Yesterday, O-Cha's "Aio" shincha, which is just as grassy and light as promised on their web site. Since I'm trying not to have multiple senchas open at once, I can't do a head to head comparison to the others I've been drinking a lot of lately--the shin-ryoku from Dens, the Zairai Honyama from Norbu, or the Sayamakaori that was a favorite from Yuuki-cha last year (and that I have a fresh stock of in the cupboard, yay!). I can say that this is grassy, sweet, less nutty than the Zairai, and probably less rich than the Sayamakaori, but grassier than either.
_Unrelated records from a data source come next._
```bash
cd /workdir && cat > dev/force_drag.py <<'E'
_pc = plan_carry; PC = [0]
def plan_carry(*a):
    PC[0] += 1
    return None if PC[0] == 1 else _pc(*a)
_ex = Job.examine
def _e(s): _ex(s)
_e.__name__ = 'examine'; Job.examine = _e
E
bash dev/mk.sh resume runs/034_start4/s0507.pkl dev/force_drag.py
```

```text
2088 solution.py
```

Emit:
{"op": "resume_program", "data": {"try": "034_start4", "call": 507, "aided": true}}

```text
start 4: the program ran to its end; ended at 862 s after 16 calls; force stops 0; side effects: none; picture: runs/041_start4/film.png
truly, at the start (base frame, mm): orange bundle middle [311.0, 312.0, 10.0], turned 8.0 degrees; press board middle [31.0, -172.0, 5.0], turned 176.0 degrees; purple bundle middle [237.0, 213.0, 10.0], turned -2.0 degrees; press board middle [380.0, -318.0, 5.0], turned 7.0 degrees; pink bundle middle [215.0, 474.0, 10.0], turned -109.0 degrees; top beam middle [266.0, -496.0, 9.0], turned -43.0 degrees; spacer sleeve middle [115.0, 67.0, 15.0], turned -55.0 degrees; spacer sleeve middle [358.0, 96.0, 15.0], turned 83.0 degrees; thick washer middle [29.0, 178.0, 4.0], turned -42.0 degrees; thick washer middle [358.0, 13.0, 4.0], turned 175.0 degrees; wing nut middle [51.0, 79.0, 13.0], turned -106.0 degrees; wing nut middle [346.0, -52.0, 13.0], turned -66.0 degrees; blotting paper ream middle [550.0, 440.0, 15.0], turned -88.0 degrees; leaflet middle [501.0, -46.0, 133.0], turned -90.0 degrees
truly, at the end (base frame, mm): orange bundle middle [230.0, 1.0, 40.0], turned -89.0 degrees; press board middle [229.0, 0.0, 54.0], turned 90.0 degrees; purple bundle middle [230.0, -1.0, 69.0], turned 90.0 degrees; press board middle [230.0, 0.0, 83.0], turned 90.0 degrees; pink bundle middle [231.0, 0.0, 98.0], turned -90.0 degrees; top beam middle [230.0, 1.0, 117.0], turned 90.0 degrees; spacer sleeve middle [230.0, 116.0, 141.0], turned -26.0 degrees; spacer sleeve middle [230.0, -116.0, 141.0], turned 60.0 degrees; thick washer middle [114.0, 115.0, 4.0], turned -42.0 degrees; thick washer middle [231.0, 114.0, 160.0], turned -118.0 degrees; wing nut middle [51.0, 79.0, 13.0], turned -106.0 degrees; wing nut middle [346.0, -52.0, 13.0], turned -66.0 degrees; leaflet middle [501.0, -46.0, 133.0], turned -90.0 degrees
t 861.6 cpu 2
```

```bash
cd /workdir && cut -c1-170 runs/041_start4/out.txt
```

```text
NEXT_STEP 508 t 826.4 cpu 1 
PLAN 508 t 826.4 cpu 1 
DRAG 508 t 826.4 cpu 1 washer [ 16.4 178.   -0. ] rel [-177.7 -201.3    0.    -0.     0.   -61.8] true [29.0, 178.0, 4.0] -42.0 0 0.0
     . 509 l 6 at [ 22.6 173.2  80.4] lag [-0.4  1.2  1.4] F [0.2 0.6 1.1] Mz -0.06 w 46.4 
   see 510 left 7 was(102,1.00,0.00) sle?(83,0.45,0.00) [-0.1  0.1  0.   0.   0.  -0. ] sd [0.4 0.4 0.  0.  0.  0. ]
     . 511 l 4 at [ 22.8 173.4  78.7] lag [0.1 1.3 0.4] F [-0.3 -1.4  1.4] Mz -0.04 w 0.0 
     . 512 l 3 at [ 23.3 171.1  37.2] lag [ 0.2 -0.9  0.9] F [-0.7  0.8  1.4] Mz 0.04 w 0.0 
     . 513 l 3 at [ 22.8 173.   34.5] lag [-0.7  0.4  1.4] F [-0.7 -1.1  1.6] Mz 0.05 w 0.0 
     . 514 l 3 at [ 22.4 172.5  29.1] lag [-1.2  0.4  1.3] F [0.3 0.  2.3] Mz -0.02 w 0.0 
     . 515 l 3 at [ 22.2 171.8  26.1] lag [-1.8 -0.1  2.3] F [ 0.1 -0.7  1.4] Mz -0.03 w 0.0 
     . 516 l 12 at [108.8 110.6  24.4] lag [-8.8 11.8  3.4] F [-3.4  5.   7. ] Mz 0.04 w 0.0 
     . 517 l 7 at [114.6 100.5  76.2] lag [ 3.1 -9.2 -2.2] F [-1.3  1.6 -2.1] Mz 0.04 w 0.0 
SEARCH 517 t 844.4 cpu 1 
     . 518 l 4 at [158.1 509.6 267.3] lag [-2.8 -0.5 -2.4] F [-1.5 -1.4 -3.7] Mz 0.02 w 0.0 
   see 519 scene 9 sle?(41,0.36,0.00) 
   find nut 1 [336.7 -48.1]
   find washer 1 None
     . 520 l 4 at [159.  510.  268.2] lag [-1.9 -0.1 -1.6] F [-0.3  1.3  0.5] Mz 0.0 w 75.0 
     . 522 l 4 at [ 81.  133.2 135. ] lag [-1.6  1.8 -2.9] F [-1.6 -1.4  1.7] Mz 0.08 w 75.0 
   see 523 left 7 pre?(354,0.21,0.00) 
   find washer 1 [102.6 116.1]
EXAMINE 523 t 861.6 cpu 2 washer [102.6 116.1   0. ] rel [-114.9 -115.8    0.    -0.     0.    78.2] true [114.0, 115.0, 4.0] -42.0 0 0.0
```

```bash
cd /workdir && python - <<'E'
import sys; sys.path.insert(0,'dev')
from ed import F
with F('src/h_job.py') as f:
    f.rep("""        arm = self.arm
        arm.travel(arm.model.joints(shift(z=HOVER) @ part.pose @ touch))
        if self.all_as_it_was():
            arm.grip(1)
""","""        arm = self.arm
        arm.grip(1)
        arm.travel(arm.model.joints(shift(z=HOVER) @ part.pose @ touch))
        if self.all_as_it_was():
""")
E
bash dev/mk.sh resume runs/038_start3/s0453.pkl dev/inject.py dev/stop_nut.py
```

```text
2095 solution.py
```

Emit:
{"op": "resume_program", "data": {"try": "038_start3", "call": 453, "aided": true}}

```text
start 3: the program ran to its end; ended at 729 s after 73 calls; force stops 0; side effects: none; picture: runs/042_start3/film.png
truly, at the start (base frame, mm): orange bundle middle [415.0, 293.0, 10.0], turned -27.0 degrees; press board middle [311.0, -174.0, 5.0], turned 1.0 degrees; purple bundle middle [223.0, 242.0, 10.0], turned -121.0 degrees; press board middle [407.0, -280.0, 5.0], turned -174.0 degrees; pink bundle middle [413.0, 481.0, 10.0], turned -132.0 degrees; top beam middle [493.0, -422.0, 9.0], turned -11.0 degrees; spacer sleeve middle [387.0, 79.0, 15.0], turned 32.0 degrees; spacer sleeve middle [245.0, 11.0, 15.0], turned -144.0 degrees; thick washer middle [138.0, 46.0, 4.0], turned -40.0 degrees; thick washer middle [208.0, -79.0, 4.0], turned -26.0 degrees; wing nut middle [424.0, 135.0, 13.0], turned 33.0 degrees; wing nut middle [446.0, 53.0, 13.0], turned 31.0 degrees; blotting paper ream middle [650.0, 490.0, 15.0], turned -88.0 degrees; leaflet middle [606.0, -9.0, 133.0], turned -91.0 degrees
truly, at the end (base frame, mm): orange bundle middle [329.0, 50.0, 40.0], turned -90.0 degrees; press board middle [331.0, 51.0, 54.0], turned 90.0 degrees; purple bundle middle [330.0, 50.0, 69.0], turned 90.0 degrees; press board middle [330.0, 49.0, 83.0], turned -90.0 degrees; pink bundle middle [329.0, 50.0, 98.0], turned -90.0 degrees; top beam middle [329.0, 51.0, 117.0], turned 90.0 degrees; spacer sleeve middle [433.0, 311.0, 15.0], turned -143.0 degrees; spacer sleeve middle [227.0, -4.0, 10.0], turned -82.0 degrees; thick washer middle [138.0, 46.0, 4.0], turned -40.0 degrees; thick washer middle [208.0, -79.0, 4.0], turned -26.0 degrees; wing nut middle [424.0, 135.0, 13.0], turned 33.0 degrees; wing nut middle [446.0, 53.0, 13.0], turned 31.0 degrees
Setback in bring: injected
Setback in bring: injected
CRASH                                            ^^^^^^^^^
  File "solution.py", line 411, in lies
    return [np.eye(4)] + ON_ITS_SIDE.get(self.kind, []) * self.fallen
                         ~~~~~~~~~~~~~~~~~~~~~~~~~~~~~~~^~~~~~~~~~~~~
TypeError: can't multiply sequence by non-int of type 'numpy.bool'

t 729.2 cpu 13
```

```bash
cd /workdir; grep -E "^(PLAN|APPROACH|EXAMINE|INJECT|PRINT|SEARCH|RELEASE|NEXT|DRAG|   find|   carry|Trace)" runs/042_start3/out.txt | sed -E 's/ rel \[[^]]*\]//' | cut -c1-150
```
Also yesterday, a nice oolong session alternating infusions of Song Zhong #5, a brilliant Dan Cong from TeaHabitat, and a Dong Ding same from a tea swap, long enough ago that I can't remember any details about the provenance. I've had a lot of taiwanese Alishan greens over the last couple of years from Norbu, and this one was clearly related to those teas, but it was much darker than the light Alishans, and lighter than a version I got fro

Norbu last year. It did not come off badly as I went between it and the Song Zhong, and given how fantastic the Song Zhong is, that's saying a lot! The day finished with a 1999 Liu An sample from Yunnan Sourcing, not technically a puerh, but as puerh-like as could be, earthy, woodsy, sweet humus.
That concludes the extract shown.